Several models of prehension have been put forward, only some of which have incorporated the notion that the transport and grasp components are separable but coupled (Jeannerod 1984). Harris and Wolpert (1998) have put forward a minimum-variance account of how movement trajectories (including goal-directed arm movements) are selected. Their model, however, does not address how the grasp component is integrated with the arm movement. Hoff and Arbib (1993) have modeled how the two components of prehension are organized. They have proposed that a “preshape controller” determines the grasp component in conjunction with a “hand-closure controller”. Nevertheless, their model requires the postulation of additional constraints on how the two components are coupled. Mon-Williams and Tresilian (2001) have recently proposed a “rule of thumb” principle, in which they argue that the durational ratio of the opening and closing phases of grip aperture is proportional to the ratio of maximum grip aperture and the size of the goal object. This “rule of thumb” is simple and plausible, but predicts a time of maximum grip aperture that is much earlier than is typically observed in empirical studies. Smeets and Brenner (1999) do not deal with the temporal coupling of transport and grasp, but instead put forward a model that uses a minimum-jerk approach to predict how experimental variables such as object size, reaching velocity, fragility, and required accuracy influence the timing and amplitude of the maximum grip aperture. In their model, the thumb and index finger are treated as relatively independent effectors. Recently, Cuijpers et al. (2004) have studied the relation between object shape and grasping kinematics. One of their observations shows that the correlation coefficient of grip aperture has a linear relationship with respect to the percentage of movement distance. Because this study did not provide information about wrist velocity, it is impossible to infer the relationship between the correlation coefficient of grip aperture and movement duration.

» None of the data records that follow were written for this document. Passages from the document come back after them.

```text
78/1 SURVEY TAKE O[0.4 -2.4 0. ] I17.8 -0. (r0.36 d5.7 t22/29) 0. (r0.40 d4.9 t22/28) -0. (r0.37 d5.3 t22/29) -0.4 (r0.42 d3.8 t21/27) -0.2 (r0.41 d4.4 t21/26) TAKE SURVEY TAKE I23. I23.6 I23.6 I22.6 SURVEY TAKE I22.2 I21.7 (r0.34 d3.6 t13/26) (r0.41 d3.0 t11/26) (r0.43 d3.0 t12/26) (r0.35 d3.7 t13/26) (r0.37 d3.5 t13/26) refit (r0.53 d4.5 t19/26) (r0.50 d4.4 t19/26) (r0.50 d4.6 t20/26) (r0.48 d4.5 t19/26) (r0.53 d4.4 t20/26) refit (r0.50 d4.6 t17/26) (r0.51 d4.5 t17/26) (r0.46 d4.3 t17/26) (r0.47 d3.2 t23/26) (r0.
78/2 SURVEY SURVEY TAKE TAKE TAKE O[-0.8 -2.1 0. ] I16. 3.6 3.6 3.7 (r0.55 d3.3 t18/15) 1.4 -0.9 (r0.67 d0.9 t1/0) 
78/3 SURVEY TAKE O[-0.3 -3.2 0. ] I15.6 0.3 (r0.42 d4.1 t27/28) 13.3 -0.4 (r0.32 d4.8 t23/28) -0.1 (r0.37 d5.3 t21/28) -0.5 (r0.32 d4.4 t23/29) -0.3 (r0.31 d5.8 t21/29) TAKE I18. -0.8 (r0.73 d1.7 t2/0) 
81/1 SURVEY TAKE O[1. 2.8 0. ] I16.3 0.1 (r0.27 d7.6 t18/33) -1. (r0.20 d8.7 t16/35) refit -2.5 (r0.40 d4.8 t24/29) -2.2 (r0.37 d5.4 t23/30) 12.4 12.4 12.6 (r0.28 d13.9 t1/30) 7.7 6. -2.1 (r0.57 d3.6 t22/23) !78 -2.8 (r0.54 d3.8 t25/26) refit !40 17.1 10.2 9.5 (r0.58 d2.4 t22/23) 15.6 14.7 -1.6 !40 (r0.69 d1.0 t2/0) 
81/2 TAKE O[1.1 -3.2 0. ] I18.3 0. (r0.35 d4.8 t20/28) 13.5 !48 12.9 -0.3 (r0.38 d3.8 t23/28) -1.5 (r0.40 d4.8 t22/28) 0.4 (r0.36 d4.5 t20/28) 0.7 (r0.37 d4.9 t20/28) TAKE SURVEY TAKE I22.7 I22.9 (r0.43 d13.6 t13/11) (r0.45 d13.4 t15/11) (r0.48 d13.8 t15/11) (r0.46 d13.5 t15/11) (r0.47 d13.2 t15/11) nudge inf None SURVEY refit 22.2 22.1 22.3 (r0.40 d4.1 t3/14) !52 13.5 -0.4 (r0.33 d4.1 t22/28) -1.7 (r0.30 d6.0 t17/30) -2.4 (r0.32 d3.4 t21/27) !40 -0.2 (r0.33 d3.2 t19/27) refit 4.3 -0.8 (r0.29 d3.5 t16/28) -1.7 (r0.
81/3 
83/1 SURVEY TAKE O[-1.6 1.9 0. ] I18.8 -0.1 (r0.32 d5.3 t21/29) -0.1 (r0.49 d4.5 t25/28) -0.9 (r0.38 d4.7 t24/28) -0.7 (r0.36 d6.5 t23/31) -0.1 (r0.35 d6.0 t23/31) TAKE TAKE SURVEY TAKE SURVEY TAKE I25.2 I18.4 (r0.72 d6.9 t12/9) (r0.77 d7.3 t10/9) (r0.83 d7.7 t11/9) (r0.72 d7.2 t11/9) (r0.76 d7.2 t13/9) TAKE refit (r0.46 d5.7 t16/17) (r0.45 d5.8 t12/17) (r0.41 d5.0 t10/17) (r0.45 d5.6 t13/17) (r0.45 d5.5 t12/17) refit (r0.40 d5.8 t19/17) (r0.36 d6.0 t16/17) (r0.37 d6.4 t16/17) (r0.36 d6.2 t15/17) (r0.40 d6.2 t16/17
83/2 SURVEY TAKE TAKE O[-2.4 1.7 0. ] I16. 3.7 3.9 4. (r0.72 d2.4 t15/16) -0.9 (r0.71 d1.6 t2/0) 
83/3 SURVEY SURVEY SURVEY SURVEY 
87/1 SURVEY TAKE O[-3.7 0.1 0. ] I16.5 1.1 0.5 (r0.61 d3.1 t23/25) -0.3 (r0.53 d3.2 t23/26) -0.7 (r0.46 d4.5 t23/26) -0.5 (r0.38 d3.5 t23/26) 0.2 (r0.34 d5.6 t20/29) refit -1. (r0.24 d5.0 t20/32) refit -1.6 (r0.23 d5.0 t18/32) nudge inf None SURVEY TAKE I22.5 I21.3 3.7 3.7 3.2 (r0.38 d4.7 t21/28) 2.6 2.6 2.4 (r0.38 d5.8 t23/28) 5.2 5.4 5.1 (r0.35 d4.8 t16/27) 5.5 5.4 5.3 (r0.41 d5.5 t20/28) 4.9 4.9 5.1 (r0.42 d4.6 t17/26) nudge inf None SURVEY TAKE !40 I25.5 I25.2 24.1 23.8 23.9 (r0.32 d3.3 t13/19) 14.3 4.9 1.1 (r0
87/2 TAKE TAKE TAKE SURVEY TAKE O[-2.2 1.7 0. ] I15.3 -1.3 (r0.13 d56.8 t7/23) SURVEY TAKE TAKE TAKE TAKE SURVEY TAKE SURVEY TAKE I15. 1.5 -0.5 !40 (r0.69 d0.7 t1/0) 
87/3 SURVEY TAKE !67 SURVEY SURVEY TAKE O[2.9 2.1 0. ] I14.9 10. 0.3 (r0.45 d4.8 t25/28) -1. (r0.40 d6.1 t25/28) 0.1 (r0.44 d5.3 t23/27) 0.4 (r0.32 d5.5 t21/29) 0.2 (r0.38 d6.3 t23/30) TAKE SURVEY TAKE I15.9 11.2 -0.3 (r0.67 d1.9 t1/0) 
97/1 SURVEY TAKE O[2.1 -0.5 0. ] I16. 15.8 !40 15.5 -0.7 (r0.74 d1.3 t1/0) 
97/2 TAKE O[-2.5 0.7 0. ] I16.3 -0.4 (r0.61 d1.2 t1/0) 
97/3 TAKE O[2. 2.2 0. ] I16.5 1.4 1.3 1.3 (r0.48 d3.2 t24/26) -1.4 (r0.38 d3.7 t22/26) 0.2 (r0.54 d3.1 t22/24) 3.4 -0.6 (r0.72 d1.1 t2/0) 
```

To gain insight into the determinants of prehension, Meulenbroek et al. (2001) and Rosenbaum et al. (2001) have conducted computer simulations of grasping based upon their theory of posture-based motion planning, which hypothesizes that the planning of grasping movements entails constraints including obstacle avoidance and reducing movement-related effort. They reported that their simulations can accurately mimic the characteristics of the transport and grasp components of prehension that have been observed in earlier experimental studies, for example, the time course of grip aperture and wrist velocity during grasping movements. However, their simulations did not attest the temporal coupling between these components.

As discussed above, none of these models/theories can deal adequately with the observed temporal coupling between the transport and grasp components of prehension. One reason for this is that no one has experimentally examined in detail this type of coupling between the two components. The present study has shed some light on this issue. The sigmoidal function in Eq. 3 describes not only the correlation between grip aperture and object size during the entire duration of the reaching and grasping movement, but also the temporal coupling of the transport and grasp components. The critical parameter here is t p, the point in time where wrist velocity reaches its peak value. Thus, when the wrist velocity (transport component) reaches its peak value, the correlation between grip aperture (grasp component) and the size of the goal object is at half the value it achieves when the hand picks up the object.